Before starting the hands-on work, read through the entire assignment to get a sense of the datasets, analytic approach, and processing steps. Then, make sure you can access the datasets in the 11.520 Locker. [As explained in the lab exercises, you can find the locker by navigating through the sub-directories on network drive Z:, or you can attach the class locker to a new drive letter - we suggest Drive M: (for maps). The earlier lab exercises explained how to mount the Andrew File System locker //afs/athena.mit.edu/course/11/11.520/ on network drive M:]
DATA
The census tract boundaries are saved in a 'shapefile' that contains only the boundary geometry and a few geographic identifiers (like county, track number, etc.). This shapefile must be joined with a dbf-formatted table in order to relate the census data to specific census tracts. The census tract shapefile is called msa5_tr90.shp. It is located in the class data locker (M:\data) and contains all the 1990 census tracts in the five Eastern Mass counties in and around Boston.
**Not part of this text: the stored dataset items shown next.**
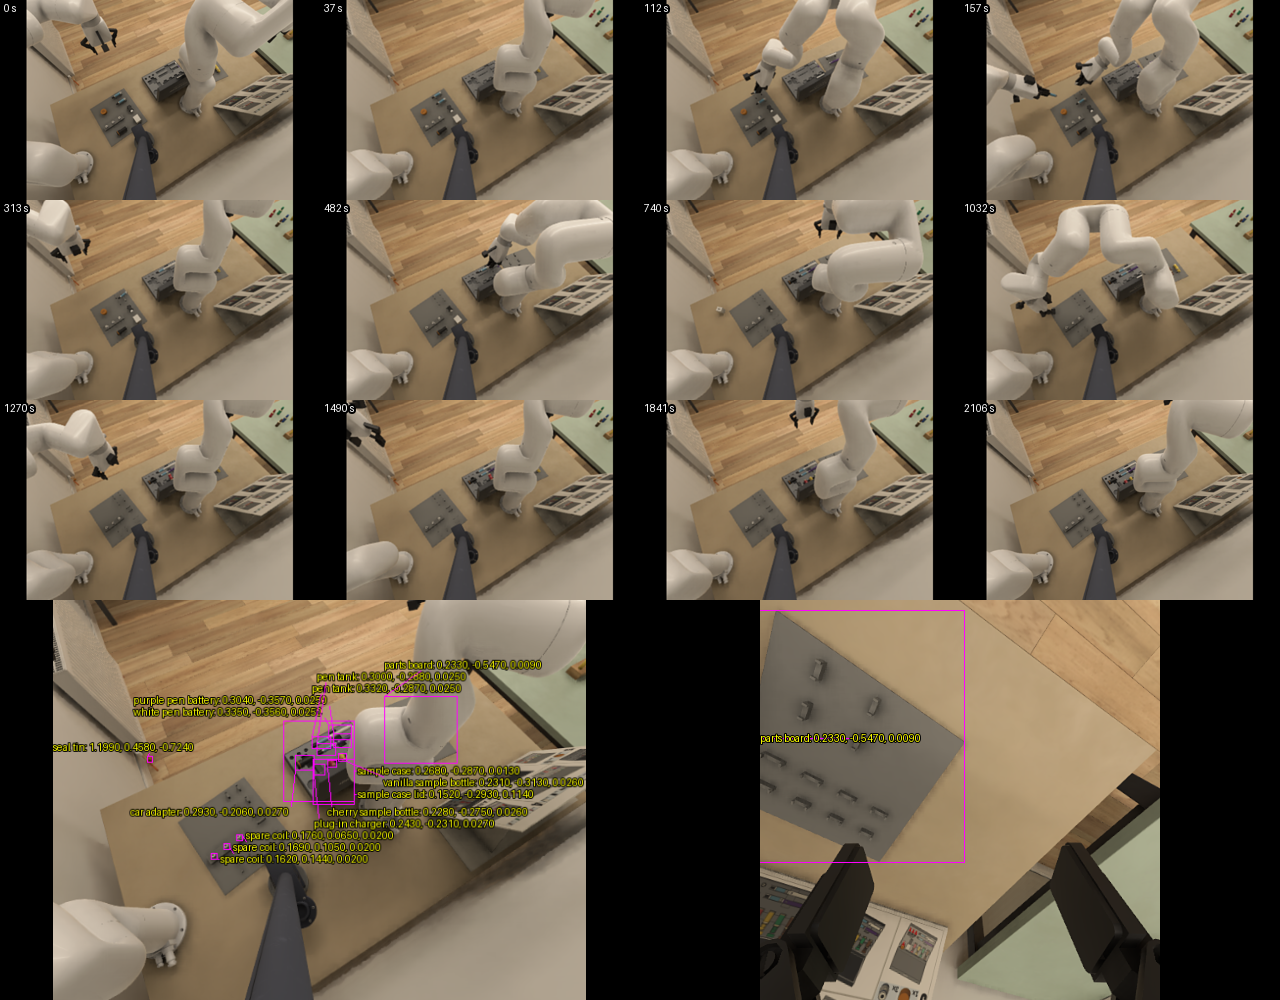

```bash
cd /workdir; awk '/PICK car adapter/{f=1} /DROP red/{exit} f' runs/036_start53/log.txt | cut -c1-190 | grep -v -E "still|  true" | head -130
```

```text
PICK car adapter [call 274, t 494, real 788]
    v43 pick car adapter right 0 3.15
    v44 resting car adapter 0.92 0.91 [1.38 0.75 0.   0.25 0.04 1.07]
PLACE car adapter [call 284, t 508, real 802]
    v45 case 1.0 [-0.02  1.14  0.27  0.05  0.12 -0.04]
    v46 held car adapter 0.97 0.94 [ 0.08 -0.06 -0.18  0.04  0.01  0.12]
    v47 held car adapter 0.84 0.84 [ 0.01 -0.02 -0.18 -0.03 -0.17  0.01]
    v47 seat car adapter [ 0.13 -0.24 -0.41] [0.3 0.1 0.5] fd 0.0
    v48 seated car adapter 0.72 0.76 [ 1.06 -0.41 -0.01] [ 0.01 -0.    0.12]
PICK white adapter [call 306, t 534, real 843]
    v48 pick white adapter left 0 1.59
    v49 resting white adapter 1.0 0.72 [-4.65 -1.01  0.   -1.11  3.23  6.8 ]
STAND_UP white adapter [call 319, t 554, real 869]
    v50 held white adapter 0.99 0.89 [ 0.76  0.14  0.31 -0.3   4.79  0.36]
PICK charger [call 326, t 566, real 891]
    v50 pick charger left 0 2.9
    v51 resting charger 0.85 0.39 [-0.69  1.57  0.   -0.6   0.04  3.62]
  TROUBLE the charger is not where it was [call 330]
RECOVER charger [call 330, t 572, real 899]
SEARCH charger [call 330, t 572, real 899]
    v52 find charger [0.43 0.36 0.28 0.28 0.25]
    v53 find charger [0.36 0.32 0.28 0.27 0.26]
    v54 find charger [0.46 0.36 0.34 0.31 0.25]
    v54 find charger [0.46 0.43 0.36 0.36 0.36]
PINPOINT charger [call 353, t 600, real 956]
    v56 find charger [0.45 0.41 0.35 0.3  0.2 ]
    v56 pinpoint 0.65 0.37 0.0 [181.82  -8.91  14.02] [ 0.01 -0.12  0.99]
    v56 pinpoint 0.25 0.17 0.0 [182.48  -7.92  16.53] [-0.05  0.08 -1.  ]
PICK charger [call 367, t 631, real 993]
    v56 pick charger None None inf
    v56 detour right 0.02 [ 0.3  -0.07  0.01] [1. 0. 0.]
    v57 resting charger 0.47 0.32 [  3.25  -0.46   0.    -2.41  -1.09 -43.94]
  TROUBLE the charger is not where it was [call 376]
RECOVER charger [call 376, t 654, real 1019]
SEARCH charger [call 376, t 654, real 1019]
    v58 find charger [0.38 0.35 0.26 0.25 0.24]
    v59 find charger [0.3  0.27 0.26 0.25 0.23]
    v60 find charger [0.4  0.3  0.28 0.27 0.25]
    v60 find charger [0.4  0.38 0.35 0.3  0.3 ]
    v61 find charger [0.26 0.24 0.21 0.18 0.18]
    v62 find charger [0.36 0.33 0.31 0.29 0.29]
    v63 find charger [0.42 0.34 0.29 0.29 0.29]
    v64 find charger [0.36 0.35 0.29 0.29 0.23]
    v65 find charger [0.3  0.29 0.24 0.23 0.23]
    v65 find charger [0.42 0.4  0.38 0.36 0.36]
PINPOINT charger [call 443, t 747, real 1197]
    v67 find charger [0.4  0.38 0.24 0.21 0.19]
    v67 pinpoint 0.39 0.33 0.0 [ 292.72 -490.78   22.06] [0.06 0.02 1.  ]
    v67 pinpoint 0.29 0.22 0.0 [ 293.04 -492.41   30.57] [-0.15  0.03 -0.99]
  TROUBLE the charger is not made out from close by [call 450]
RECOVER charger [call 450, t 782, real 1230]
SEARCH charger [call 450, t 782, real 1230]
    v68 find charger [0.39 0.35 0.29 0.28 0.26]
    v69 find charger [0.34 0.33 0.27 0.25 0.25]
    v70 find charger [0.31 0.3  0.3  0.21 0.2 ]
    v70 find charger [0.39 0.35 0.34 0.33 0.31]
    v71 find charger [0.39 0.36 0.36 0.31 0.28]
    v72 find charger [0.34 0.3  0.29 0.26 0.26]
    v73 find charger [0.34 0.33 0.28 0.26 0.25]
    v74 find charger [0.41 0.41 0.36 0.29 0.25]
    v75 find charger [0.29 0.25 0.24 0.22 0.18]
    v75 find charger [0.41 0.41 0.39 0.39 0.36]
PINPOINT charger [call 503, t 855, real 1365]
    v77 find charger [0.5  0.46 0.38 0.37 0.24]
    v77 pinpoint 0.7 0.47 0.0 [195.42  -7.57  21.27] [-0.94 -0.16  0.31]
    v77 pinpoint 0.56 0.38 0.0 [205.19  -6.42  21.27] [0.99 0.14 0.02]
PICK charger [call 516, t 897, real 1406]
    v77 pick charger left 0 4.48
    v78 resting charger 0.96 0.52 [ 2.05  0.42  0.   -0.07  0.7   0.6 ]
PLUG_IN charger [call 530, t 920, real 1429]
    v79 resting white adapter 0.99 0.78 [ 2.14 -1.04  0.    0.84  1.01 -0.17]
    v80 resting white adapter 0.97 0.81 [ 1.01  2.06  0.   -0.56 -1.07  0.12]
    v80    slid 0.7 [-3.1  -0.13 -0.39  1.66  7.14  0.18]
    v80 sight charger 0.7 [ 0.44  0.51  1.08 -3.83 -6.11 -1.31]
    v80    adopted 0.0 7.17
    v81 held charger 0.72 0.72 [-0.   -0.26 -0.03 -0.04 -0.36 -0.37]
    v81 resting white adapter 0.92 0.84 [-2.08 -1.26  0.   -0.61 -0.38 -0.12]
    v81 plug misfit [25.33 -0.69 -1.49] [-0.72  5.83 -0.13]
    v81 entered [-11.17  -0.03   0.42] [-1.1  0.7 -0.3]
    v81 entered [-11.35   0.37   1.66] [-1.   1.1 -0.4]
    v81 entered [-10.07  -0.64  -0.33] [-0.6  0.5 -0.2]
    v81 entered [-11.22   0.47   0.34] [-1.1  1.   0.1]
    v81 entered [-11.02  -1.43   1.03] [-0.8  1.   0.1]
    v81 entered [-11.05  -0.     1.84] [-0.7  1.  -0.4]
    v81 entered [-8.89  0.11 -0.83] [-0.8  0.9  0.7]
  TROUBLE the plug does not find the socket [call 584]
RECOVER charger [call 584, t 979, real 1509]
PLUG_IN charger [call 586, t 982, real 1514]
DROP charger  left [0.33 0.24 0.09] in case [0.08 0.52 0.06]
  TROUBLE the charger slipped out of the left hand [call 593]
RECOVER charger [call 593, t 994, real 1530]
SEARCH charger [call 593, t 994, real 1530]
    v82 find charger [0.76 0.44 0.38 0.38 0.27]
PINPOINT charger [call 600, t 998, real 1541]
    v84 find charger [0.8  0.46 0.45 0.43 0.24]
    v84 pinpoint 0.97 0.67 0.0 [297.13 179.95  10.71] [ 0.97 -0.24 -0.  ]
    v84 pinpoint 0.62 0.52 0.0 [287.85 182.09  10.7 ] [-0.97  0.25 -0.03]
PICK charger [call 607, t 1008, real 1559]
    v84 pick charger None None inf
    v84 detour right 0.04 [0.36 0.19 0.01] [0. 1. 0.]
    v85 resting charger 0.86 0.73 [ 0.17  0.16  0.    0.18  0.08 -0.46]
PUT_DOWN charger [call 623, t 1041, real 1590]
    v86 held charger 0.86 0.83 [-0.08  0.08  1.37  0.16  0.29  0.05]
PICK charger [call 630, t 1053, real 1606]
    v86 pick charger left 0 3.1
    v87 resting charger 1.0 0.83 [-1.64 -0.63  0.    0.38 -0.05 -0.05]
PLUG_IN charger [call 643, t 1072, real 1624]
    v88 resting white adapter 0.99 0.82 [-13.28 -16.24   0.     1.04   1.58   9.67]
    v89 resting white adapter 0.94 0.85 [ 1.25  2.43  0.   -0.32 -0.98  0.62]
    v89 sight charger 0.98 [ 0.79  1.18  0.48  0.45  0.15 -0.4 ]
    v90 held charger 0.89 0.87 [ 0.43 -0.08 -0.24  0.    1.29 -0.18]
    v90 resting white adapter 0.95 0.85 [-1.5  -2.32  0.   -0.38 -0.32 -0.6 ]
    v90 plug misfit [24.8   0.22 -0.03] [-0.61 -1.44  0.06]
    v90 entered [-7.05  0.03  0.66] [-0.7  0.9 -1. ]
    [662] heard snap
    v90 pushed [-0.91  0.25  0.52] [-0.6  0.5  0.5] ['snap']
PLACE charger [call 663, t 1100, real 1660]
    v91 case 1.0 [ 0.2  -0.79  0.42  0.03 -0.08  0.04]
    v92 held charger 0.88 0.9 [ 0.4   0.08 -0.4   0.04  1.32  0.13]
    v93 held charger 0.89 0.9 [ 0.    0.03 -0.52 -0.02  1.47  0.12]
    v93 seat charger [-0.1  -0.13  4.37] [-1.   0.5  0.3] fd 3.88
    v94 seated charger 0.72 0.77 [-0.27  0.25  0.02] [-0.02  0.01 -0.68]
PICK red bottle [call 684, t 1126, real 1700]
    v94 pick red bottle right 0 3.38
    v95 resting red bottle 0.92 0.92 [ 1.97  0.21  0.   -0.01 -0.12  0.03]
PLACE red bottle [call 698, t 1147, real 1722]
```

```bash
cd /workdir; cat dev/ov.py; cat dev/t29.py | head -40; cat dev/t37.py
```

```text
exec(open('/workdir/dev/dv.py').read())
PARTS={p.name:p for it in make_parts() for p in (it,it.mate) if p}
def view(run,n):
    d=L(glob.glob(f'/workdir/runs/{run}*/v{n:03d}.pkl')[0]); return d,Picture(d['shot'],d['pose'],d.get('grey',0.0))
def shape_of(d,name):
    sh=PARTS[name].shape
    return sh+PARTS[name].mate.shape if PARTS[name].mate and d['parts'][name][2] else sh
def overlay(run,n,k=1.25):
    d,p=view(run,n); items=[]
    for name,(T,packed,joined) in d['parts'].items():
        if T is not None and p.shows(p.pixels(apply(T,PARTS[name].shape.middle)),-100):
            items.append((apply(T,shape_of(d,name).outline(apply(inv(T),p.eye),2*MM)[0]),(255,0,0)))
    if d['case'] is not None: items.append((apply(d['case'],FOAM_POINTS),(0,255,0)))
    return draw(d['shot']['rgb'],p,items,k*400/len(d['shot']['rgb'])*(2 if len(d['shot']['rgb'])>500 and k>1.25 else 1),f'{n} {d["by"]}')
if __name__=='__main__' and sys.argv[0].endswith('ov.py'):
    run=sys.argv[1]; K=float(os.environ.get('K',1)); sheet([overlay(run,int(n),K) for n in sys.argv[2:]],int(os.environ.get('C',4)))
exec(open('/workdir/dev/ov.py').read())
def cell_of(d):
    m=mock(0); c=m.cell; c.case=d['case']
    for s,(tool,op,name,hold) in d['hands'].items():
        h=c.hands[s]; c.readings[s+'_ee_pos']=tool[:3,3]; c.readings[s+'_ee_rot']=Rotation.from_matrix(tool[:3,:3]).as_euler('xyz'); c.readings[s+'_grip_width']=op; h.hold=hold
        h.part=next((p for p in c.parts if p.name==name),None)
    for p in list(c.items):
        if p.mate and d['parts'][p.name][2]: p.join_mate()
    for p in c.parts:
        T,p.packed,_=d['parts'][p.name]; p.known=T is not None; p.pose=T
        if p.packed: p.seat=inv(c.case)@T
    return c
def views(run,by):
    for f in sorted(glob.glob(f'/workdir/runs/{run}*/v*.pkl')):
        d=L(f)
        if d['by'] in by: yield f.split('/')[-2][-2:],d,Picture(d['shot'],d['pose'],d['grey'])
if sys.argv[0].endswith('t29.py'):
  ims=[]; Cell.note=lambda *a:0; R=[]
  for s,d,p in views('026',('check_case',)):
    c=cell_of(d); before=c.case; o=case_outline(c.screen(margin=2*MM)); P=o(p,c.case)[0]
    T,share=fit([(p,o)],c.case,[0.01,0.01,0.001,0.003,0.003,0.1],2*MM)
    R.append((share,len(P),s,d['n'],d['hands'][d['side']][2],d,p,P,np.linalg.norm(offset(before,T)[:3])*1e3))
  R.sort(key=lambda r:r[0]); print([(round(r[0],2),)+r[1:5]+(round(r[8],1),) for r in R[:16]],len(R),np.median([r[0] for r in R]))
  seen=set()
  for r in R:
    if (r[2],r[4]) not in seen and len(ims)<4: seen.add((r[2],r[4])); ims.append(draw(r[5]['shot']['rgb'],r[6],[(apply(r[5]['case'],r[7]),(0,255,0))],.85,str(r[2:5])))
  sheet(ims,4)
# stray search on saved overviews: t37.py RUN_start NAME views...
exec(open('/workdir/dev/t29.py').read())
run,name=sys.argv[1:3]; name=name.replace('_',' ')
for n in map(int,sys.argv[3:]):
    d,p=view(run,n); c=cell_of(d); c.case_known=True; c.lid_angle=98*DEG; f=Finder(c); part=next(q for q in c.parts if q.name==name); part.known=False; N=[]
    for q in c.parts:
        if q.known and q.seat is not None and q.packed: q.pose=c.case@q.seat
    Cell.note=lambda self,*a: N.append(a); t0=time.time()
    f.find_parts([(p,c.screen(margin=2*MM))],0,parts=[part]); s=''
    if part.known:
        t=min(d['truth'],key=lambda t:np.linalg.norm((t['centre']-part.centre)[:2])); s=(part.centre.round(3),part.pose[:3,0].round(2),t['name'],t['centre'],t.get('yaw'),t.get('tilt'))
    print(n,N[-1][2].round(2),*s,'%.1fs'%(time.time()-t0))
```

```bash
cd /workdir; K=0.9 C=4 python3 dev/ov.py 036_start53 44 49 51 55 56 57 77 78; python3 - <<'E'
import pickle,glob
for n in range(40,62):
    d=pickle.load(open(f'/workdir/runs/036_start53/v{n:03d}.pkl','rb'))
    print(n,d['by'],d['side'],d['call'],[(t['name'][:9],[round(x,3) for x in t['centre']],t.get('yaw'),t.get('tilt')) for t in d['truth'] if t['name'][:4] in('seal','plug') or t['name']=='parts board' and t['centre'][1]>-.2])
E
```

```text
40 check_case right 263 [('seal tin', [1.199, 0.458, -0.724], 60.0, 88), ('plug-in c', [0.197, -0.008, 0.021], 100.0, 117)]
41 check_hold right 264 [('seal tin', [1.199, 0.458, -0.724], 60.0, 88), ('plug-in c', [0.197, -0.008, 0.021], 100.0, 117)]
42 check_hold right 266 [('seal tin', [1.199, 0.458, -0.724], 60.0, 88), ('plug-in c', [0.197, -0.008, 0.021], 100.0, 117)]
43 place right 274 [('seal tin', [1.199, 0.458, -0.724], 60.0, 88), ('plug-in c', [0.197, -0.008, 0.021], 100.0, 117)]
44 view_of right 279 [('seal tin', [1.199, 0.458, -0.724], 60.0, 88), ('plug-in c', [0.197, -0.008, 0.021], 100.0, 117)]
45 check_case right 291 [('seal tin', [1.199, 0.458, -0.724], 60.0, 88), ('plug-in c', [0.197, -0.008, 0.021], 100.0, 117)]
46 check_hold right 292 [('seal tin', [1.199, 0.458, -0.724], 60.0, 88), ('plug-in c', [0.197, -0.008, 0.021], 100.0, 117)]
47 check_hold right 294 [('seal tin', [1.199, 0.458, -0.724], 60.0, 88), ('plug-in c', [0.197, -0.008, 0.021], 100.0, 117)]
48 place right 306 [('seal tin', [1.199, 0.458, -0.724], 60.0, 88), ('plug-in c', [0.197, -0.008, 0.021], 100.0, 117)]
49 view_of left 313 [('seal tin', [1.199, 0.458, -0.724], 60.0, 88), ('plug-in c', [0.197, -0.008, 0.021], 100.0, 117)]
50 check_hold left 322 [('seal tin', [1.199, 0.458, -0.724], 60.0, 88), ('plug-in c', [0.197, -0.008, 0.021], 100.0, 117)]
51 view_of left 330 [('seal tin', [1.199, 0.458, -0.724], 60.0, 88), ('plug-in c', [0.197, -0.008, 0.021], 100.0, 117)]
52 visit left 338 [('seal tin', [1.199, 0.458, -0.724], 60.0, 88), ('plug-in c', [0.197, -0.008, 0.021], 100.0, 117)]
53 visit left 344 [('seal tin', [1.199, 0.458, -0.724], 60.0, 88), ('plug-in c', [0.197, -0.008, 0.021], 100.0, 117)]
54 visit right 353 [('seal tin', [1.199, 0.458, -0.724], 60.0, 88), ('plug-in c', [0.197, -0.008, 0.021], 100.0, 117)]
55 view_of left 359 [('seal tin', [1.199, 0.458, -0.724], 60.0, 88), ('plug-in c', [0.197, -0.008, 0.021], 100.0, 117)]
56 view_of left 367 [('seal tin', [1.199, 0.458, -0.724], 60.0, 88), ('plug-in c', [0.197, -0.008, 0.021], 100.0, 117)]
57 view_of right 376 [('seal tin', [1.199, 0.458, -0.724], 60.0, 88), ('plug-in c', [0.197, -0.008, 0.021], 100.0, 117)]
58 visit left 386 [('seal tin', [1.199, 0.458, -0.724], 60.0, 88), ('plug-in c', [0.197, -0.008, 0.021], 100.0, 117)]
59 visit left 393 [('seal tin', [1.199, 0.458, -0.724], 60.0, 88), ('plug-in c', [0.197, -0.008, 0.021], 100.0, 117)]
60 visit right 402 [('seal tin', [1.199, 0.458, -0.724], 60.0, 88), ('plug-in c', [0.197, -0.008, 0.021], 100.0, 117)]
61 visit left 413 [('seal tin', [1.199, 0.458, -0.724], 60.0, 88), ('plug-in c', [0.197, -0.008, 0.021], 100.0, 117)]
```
The socioeconomic data for these tracts have been pulled from the 1990 Census SF3A datasets and are stored in the same M:\data directory in a dbf-formatted table called msa5_tr90_data.dbf. This file must be 'linked' or 'joined' to the attribiute table for the tract boundaries by a common field called "STCNTYTR" before you will be able to generate thematic maps using the census data. (STCNTYTR is the abbreviation for STate-CouNTY-TRact.) Use the ArcMap help files to see how to 'join' the data table to the attribute table if you want to get started with the homework before we show you how to do this in class.
The msa5_tr90_data.dbf table includes 60+ variables from the much longer list of all variables in the decennial Census. Take a look at the dictionary for the specific census data fields in msa5_tr90_data.dbf. (Note: this list is a subset of the full Census Bureau's listing and technical documentation for the hundreds of population and housing variables from the 1990 census. This technical document is archived in the class locker as M:\data\census90\census90stf3td.pdf. More details about the 1990 US Census are available in Tom Grayson's and Annie Thompson's notes on "Making Sense of the Census". Be aware, however, that some of the online references in these notes are no longer available and you will need ONLY the shorter list of 60+ variables mentioned above in order to do the homework. During the next few weeks we will have additional exercises using US census data, but we will use the 2000 US census for those exercises and will provide the relevant technical documentation. Also, note that small-area comparison of census data across decades can be tricky due to changes in census tract and block group boundaries. MIT's Rotch Library has CDs from a third-party firm, GeoLytics, which has reconciled past census data to year 2000 boundaries. Should you wish to analyze trends in census data for your individual project later in the semester, you will likely want to use the GeoLytics CD.)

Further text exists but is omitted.